But over the next two years, it became clear that there was a mystery. Indeed, there were two layers of mystery to Ace and her origins. One was plot-derived – in The Curse of Fenric it was revealed that Ace was one of many humans descended from a Viking influenced by the evil Fenric, and thus was one of his ‘wolves.’ Unlike the other Wolves of Fenric we meet, however, she is not easily manipulated (except by the Doctor) and proves to be Fenric’s undoing.


All that plotty stuff is rather complex and clever, but it doesn’t directly affect on the other stories that depict Ace’s relationship with the Doctor as Mystery and Detective.
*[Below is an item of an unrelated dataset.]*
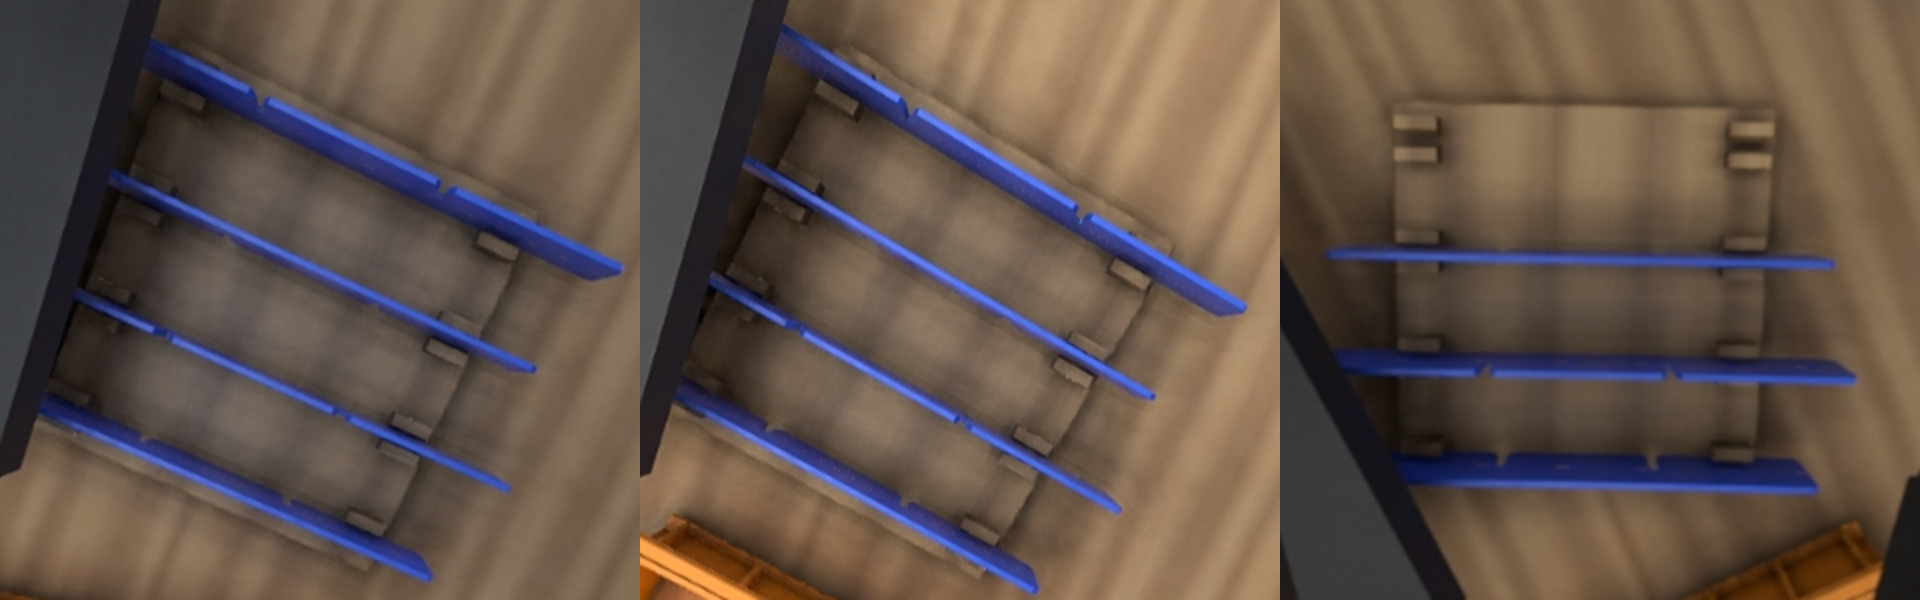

The revelation that the Doctor has known this about her all along adds a certain frisson to some of their other confrontations, but much is still left unsaid.


Still, it seems clear that Ace herself (not just the potential pawn of Fenric) is the mystery that the Doctor wants to unravel and solve. Many of her stories, especially those that screened in 1989, show the Doctor manipulating Ace via the TARDIS into facing her fears, the ghosts from her past, and other personal issues.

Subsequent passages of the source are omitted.